During debate on the bill on May 19, 2004, Obama portrayed himself as a conciliatory figure. He acknowledged that he had “worked diligently with the insurance industry,” as well as Republicans, to limit the legislation’s reach and noted that the bill had undergone a “complete restructuring” after industry representatives “legitimately” raised fears that it would result in a single-payer system.
“The original presentation of the bill was the House version that we radically changed – we radically changed – and we changed in response to concerns that were raised by the insurance industry,” Obama said, according to the session transcript.
To be fair, the piece also says this:
During debate over the Health Care Justice Act, Obama also attacked the insurers, accusing the industry of “fear-mongering” by claiming, even after he made changes they wanted, that the bill would lead to a government takeover.
This story gives a lot of context to the debate over health reform now.

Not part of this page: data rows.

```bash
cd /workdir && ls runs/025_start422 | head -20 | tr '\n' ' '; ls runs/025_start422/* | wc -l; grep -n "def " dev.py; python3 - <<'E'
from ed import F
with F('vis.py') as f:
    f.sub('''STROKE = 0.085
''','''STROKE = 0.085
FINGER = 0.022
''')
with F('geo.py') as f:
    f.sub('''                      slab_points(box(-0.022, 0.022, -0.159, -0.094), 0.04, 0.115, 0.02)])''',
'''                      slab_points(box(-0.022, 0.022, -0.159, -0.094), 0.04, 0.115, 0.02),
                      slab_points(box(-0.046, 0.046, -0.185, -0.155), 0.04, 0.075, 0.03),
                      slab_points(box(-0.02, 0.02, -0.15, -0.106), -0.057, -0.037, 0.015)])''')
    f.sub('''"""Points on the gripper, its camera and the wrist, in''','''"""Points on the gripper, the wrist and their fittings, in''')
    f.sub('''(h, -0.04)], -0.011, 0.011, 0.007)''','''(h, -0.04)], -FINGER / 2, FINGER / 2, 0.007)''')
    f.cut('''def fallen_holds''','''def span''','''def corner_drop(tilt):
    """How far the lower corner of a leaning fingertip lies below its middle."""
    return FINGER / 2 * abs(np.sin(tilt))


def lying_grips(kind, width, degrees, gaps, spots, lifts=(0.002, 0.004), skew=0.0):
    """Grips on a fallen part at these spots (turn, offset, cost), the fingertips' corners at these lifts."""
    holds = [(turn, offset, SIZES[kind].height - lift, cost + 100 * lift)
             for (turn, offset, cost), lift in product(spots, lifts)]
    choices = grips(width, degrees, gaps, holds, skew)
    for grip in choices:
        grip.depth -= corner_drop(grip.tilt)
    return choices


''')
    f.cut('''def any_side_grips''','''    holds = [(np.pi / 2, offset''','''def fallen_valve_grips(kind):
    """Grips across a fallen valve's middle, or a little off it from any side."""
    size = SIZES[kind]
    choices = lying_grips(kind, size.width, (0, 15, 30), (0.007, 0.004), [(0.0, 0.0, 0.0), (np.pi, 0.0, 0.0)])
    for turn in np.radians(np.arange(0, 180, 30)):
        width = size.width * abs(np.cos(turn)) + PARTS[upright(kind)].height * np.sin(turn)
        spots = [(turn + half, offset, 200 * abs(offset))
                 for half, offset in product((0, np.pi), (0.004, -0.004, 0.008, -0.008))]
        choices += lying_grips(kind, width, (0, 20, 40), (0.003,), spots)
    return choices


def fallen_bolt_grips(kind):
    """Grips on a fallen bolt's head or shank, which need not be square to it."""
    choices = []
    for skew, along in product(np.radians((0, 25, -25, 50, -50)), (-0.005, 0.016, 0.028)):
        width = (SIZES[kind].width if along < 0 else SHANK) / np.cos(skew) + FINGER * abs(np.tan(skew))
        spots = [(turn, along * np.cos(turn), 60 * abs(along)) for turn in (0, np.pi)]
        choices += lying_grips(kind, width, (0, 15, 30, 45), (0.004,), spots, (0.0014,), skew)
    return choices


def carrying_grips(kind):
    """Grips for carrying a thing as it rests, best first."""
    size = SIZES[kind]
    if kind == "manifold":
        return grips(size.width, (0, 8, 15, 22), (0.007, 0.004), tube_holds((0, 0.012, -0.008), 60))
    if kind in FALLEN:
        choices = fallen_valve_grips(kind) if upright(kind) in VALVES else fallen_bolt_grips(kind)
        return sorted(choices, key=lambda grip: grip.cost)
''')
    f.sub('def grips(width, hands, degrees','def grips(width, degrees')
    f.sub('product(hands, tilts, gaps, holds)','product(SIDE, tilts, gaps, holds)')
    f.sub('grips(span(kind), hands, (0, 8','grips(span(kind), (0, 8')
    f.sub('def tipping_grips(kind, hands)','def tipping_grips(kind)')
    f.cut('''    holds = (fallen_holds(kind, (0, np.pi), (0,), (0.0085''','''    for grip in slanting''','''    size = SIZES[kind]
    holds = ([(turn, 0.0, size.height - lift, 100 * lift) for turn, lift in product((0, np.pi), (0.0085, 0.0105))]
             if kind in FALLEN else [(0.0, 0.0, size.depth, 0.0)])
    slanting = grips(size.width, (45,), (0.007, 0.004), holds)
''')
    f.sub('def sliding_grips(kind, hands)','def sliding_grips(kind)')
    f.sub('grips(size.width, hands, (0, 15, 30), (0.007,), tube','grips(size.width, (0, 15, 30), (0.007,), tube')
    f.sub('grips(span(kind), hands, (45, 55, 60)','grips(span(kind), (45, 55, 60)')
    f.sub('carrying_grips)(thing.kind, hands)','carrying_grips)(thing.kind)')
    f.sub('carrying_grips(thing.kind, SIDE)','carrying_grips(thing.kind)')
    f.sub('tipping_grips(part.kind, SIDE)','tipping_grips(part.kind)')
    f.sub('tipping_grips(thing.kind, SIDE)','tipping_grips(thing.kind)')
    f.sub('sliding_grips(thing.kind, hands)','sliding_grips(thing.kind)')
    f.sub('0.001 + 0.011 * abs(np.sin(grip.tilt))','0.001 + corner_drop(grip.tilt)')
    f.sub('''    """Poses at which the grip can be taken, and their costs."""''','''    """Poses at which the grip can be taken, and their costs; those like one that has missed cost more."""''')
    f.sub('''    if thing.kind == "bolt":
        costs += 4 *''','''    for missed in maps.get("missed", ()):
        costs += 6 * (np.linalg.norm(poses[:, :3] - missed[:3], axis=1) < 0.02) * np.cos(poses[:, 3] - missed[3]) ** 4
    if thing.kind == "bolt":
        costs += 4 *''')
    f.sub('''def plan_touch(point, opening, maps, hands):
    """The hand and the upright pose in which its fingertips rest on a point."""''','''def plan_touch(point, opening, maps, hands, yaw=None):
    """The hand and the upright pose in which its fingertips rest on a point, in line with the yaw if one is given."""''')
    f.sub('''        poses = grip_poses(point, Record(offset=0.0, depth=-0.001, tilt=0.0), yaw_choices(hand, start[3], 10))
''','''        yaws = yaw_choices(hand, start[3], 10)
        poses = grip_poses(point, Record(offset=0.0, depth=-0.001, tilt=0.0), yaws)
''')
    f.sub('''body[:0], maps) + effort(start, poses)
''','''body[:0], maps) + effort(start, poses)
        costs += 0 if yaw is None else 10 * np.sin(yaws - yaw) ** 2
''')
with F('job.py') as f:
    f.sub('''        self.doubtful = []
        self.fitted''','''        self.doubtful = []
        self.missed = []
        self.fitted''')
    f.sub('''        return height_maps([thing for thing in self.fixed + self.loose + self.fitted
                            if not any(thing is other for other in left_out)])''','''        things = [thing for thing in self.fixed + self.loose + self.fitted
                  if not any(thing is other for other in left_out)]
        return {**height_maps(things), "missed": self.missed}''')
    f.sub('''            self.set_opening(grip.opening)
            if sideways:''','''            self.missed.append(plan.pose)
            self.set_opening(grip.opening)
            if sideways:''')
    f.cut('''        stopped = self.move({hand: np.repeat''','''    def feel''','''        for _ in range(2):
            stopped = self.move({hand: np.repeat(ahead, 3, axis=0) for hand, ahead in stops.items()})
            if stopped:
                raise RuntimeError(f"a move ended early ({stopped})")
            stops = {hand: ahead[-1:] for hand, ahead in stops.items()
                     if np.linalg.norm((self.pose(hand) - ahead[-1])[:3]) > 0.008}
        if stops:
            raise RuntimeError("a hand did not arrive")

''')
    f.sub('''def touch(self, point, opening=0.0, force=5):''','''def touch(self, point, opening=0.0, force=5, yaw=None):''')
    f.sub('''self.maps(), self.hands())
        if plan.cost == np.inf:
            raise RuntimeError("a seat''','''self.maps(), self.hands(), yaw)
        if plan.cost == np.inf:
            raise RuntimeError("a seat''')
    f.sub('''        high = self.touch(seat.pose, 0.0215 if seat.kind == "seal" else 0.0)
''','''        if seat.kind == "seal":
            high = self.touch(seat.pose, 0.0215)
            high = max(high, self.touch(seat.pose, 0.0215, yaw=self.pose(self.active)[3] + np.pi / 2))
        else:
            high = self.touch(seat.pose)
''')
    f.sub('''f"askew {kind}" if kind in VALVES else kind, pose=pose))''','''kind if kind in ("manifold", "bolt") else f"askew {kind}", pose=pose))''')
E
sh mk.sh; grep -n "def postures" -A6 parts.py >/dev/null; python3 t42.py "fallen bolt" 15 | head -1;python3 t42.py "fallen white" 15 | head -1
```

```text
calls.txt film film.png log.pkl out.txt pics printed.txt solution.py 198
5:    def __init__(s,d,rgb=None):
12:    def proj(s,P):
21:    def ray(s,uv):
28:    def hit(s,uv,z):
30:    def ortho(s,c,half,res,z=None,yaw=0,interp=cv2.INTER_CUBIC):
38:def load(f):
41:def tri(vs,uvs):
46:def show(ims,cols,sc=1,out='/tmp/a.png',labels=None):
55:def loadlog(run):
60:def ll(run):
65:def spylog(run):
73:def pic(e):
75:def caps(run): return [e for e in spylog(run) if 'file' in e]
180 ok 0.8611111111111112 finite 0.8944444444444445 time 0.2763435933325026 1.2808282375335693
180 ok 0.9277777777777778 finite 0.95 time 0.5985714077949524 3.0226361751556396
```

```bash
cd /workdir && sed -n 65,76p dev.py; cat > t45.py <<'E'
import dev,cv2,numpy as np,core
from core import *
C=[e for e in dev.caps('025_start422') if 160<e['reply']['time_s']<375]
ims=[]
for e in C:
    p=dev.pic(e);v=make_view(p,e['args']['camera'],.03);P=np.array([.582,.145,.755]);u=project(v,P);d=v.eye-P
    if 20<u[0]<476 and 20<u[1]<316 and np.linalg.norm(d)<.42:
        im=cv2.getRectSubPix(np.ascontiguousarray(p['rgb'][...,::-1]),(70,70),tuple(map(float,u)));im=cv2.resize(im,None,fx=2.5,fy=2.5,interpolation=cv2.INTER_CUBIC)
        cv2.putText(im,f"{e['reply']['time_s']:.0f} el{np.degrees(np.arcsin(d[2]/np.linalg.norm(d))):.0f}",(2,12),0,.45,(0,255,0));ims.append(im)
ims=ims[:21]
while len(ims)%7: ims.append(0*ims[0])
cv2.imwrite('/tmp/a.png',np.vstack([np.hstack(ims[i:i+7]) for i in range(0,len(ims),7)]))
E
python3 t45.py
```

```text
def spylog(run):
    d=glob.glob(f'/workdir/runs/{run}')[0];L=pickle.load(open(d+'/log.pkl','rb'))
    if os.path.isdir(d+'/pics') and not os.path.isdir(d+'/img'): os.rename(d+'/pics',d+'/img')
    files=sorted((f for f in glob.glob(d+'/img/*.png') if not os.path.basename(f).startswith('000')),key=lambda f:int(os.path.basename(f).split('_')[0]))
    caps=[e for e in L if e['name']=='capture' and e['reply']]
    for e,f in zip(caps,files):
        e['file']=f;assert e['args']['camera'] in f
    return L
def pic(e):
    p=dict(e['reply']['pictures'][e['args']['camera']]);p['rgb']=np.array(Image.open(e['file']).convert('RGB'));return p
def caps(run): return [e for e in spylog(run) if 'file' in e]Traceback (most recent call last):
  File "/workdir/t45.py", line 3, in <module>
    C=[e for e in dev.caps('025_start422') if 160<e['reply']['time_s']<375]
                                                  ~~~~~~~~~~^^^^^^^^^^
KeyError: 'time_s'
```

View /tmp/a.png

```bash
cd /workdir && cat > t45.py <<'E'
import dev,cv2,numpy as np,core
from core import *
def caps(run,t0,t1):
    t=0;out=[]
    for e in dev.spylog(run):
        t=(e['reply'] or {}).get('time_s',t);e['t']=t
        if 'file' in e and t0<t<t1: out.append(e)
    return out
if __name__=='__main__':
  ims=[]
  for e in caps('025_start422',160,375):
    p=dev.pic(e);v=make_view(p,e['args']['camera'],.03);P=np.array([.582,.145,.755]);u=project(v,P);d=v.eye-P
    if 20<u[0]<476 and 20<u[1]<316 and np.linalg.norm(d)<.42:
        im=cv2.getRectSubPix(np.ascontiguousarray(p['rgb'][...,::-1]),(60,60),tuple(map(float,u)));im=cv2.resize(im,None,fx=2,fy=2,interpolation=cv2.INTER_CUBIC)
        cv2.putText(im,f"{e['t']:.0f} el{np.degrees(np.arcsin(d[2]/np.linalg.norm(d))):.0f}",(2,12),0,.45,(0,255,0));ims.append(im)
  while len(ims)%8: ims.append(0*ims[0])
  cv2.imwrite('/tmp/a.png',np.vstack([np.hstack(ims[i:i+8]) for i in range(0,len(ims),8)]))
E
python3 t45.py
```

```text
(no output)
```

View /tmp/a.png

Obama clearly sees himself playing the same role as president that he did as a state legislator — as a broker among groups, including the insurance industry, as someone who can find a compromise solution that’s acceptable to a wide range of opinion.
My thoughts: being president isn’t at all like being a state legislator, Illinois Republicans aren’t like the national Republican party, 2009 won’t be 2003, and the insurance industry’s opposition to national health reform — which must, if it is to mean anything, strike deep at the industry’s fundamental business — will be much harsher than its opposition to a basically quite mild state-level reform effort.
The point is that if national health reform is going to happen, it will be as the result of a no-holds-barred fight of an entirely different order from what Obama saw in Illinois. The president’s role will have to be far more confrontational, involve far more twisting of arms and rallying of the public against the special interests, than Obama’s role as a state legislator in the Illinois case. And it will take place against a backdrop of fierce attacks not just from the industry but from Republicans who fear, rightly, that any kind of reform will move the country in a more liberal direction.
My worries about Obama are that he doesn’t seem to understand this — that he thinks that in 2009, as president, he can broker a national health care reform the same way that as a state legislator, in 2003, he brokered a deal that mollified the insurance industry. That’s a recipe for getting nowhere.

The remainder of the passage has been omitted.